11Max Weber voyait dans des religions d’origine asiatique un « jardin enchanté » (Zaubergarten) [14]. Faute d’une éthique atrocement rationnalisante et désillusionnante comme le calvinisme, pensait-il, le peuple asiatique était absorbé d’une manière générale par ce jardin ensorcelé, s’employant à réaliser ses vœux séculiers par des moyens magiques : la guérison des maladies, la naissance d’un enfant, le succès aux examens, la victoire dans la concurrence, le gain de cause, la prospérité économique de la famille et l’entreprise, etc. [15] Il en résulte qu’en Asie la modernité capitaliste n’a pas pu éclore de manière autonome. Restant fidèle à l’idée originale de Weber qu’il y a certes une parenté de choix entre régime du social et régime du cœur, nous pouvons cependant soulever deux objections à cette thèse du « jardin enchanté asiatique ».

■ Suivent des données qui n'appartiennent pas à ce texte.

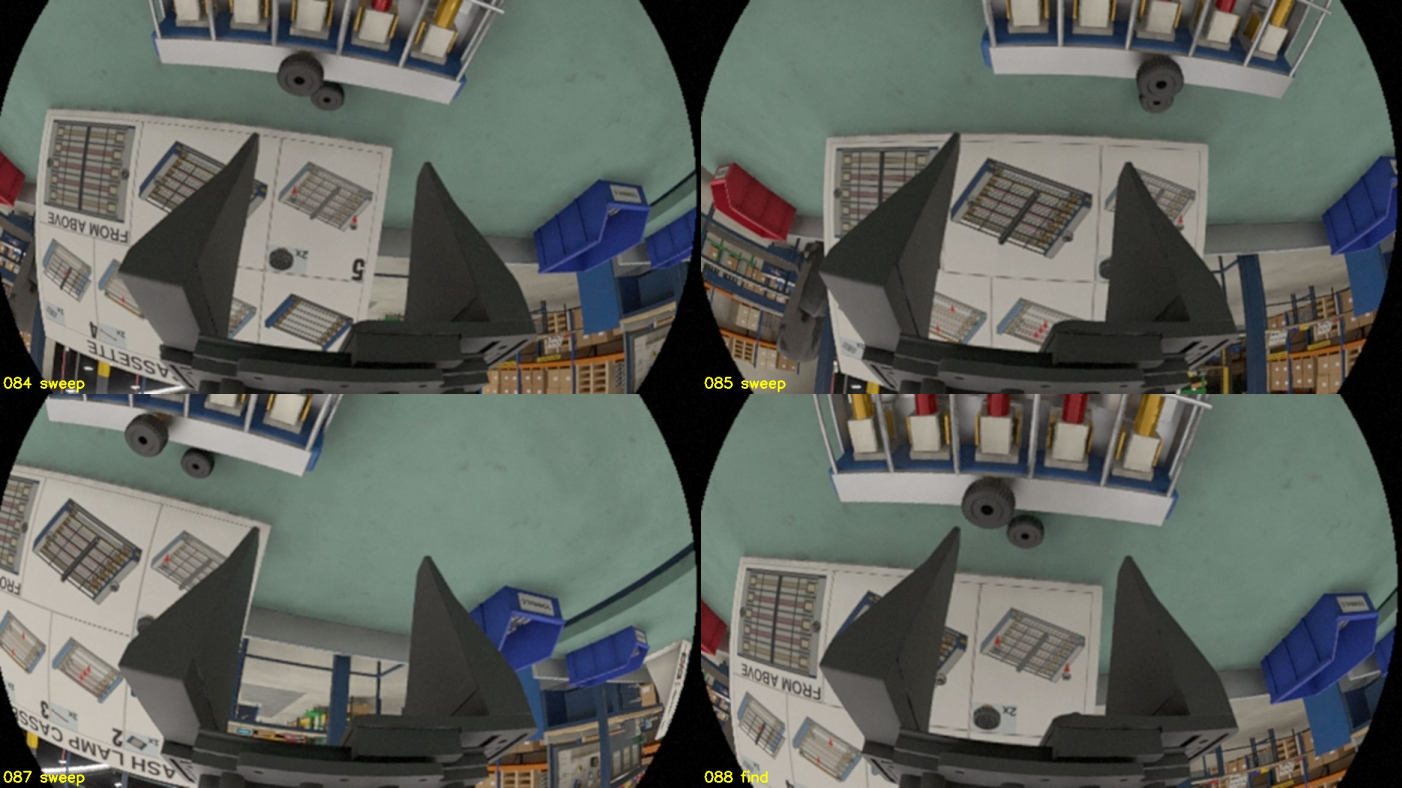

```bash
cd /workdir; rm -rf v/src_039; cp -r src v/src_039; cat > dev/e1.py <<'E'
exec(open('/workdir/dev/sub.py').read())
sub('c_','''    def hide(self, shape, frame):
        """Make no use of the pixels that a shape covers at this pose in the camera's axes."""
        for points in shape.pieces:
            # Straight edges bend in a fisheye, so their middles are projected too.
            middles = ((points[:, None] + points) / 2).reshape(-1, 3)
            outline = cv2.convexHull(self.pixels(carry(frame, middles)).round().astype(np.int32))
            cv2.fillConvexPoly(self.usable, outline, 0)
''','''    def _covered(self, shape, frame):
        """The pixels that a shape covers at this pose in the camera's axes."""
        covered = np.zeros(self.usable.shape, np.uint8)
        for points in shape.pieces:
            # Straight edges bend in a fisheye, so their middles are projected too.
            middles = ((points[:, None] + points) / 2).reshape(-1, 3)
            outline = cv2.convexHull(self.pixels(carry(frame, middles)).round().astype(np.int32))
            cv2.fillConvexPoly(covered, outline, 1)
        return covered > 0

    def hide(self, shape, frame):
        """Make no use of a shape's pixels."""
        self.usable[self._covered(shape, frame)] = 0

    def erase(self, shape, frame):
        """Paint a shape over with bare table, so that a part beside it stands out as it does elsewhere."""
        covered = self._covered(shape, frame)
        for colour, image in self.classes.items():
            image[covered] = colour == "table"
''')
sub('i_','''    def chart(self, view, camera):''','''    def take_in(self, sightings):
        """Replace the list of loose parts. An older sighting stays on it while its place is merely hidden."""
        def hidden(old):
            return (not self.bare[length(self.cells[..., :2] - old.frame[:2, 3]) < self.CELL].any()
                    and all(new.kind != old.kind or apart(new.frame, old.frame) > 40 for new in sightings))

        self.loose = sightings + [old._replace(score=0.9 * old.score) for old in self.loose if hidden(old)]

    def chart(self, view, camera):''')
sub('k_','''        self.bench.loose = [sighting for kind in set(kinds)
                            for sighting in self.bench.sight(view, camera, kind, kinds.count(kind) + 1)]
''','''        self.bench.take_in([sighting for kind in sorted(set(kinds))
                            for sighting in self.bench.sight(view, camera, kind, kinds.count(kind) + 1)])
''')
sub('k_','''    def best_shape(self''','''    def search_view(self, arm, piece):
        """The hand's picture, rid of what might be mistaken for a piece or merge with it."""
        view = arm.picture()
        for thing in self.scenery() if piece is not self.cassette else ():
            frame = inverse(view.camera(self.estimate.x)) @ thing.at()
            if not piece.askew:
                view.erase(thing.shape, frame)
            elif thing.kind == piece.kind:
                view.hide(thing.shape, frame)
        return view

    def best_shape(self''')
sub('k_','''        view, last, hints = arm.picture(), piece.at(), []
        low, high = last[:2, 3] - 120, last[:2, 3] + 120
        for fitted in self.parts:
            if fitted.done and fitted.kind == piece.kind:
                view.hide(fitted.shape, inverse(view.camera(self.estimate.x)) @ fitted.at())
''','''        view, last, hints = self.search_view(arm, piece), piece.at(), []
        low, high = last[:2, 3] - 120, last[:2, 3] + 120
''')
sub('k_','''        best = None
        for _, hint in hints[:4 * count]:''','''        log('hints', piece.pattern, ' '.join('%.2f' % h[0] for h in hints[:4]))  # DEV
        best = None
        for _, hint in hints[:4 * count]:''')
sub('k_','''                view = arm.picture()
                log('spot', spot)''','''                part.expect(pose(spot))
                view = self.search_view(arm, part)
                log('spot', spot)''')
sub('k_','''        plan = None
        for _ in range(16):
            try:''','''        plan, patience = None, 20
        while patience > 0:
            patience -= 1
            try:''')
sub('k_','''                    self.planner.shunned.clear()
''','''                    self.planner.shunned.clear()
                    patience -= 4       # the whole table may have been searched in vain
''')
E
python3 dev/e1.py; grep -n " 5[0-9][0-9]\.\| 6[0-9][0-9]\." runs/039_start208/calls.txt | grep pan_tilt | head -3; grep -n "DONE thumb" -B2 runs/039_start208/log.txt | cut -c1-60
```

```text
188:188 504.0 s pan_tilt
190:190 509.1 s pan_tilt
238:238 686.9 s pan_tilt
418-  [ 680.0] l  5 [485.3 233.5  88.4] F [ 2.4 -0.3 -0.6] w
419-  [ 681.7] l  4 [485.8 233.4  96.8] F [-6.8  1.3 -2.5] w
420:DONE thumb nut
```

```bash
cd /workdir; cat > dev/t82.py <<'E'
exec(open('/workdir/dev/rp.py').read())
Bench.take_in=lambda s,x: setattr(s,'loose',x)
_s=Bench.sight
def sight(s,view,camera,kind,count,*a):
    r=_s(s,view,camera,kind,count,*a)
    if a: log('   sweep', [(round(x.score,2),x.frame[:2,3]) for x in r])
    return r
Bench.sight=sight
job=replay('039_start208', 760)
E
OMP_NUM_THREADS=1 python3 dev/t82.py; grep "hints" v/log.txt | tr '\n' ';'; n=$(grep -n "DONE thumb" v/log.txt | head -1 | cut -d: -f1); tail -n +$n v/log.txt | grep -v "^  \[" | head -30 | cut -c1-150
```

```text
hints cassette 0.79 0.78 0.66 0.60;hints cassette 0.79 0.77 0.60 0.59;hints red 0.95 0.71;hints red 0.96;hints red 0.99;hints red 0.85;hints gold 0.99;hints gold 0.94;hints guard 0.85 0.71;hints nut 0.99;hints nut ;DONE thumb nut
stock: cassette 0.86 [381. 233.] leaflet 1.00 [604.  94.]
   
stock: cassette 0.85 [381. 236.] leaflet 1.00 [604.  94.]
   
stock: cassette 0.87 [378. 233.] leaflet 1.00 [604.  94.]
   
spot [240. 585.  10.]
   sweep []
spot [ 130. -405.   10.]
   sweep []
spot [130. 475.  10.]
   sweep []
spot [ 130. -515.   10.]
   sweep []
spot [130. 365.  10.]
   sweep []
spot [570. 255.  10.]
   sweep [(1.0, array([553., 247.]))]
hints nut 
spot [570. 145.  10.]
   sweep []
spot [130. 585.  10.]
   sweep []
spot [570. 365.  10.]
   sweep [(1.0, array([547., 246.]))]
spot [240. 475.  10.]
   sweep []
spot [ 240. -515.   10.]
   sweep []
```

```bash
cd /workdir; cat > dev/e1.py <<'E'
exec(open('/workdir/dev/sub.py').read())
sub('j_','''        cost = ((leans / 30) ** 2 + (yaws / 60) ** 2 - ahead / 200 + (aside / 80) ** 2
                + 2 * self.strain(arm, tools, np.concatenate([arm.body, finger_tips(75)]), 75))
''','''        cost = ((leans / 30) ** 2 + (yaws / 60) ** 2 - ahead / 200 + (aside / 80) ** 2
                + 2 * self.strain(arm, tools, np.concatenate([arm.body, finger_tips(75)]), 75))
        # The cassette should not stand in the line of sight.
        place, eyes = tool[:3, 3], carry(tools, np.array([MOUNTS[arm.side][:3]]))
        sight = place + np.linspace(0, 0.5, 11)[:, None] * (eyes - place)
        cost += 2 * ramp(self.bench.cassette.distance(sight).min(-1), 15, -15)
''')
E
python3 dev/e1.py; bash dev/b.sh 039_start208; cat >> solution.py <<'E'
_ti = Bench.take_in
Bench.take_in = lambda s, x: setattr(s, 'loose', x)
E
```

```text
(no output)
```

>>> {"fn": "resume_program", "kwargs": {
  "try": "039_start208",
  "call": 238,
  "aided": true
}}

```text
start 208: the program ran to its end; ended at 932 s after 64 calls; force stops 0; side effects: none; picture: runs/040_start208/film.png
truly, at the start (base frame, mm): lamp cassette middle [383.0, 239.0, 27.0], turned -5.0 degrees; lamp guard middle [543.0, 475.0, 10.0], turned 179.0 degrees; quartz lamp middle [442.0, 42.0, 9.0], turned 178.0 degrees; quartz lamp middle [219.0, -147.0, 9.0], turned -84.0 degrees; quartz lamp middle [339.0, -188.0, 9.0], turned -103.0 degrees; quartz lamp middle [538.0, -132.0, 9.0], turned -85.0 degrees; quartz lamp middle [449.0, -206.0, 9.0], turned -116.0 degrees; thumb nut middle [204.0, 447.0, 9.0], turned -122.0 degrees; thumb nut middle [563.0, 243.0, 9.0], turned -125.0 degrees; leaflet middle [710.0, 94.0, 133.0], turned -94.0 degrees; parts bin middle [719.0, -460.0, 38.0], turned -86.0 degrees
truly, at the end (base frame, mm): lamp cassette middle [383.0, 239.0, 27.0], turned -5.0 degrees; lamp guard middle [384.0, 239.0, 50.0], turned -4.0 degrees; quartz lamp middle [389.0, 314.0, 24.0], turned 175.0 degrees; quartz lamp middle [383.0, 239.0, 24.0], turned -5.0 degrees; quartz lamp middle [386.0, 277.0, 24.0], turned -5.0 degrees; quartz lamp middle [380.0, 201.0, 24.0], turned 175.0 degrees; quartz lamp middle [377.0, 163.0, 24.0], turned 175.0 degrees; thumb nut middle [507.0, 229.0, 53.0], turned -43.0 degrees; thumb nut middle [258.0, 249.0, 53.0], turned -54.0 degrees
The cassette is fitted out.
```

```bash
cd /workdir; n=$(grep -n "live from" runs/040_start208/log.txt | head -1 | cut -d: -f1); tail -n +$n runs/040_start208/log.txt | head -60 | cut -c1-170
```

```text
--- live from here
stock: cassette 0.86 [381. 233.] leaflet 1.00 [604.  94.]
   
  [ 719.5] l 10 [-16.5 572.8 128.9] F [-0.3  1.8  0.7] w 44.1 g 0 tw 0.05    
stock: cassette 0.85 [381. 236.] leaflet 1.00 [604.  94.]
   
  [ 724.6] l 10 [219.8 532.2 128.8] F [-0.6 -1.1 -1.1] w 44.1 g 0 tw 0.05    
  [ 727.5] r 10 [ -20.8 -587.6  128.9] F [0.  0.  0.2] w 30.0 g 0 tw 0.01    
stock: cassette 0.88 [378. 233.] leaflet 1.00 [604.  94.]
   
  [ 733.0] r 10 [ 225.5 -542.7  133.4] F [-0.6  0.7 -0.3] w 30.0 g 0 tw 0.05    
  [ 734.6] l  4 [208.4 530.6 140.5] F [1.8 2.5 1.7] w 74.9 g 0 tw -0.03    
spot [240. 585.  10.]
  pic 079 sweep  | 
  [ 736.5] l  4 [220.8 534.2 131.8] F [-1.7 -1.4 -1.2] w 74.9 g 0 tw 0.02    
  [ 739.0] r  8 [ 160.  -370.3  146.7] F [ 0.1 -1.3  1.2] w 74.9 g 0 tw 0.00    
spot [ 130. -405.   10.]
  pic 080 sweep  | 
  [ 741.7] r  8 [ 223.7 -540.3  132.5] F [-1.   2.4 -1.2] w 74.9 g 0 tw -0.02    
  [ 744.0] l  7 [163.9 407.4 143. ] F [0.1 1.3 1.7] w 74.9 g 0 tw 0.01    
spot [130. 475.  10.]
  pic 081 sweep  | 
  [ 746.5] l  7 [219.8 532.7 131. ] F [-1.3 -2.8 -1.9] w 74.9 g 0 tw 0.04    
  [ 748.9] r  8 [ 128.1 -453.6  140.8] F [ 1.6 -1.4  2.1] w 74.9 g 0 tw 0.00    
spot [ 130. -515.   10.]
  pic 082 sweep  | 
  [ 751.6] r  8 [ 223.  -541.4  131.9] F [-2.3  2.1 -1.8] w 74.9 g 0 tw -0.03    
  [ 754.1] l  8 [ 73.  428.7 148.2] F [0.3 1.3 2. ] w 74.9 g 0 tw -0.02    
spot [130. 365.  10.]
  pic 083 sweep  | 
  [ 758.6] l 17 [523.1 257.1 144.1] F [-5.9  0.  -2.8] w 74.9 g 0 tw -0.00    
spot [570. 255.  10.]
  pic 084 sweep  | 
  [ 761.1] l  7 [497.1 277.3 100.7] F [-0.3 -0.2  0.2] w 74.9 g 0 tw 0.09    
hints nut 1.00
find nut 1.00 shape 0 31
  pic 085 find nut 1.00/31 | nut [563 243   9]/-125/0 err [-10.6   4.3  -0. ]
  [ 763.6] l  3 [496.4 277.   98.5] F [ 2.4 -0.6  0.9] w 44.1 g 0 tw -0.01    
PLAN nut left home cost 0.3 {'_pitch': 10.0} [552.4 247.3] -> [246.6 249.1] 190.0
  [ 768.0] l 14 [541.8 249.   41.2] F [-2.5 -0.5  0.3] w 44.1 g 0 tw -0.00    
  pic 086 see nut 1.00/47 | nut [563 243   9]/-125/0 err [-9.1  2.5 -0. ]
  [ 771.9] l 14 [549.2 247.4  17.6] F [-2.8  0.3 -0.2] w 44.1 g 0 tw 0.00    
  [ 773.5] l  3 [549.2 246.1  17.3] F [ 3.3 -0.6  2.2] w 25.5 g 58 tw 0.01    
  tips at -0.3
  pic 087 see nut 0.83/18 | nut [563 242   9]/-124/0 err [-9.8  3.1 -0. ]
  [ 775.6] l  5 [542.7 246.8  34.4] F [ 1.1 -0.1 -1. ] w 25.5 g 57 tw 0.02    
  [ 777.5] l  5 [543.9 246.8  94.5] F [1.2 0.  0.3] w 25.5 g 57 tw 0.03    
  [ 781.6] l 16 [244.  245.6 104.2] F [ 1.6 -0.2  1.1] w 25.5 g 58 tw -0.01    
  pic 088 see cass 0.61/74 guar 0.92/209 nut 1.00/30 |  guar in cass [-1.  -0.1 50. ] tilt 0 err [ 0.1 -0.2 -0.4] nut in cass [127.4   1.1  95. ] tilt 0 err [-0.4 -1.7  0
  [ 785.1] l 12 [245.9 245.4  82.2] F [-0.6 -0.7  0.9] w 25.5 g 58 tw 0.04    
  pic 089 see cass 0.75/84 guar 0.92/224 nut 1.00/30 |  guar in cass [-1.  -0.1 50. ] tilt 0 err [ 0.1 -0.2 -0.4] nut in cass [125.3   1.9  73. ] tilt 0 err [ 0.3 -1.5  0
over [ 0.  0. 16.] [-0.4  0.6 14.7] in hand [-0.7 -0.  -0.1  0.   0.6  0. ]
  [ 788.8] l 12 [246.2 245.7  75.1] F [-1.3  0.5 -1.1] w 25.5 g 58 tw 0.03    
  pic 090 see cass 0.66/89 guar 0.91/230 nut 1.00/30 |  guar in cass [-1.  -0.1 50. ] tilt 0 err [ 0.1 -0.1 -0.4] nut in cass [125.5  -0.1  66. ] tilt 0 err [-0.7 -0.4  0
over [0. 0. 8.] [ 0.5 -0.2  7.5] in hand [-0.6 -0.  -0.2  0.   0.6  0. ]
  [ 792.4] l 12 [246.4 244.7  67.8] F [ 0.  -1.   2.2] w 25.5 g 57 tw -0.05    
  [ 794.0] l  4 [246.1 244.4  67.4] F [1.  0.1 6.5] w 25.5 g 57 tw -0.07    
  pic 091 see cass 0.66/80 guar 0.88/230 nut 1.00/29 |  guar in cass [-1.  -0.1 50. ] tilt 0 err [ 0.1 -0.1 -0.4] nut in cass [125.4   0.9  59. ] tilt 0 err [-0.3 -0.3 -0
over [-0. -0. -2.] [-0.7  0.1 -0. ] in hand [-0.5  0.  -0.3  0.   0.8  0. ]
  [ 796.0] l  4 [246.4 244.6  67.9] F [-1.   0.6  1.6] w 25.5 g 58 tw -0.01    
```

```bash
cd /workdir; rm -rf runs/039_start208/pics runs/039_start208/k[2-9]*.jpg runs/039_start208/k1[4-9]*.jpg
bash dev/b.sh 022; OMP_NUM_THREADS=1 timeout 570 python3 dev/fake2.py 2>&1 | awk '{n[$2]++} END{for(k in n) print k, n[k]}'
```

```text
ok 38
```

12Premièrement, il faut revaloriser le potentiel du confucianisme comme dispositif éthique susceptible de produire des sujets capitalistes, étant donné que dans le déroulement de l’histoire de la modernisation au XXe siècle, le confucianisme s’est révélé bien opérant au bénéfice du développement capitaliste dans plusieurs pays asiatiques, ce qui contredit d’une certaine mesure la théorie de Weber. Un groupe de chercheurs a essayé d’expliquer la raison pour laquelle ces pays, dont la Corée du Sud, ont réussi le processus de modernisation. Ils ont communément mentionné le facteur culturel, le confucianisme. Herman Kahn et Ezra Vogel présentent l’éblouissante performance économique des quatre petits dragons (Corée du Sud, Taïwan, Hong Kong et Singapour) comme l’emblème de l’accomplissement des « valeurs asiatiques » [16]. Ils traitent la culture confucianiste d’équivalent fonctionnel du protestantisme, mettant en relief les traits caractéristiques suivants : hiérarchie solide, loyauté envers les supérieurs, passion pour l’éducation, gouvernement savant et moral, familialisme au sens positif du terme [17]. En effet, l’éthos confucianiste renforce l’esprit du capitalisme d’État mis en place dans les années 1970-1980, dans la mesure où cet éthos prescrit une attitude de vie ascétique par l’industrie et l’épargne, favorisant l’accumulation du capital nécessaire pour l’industrialisation [18].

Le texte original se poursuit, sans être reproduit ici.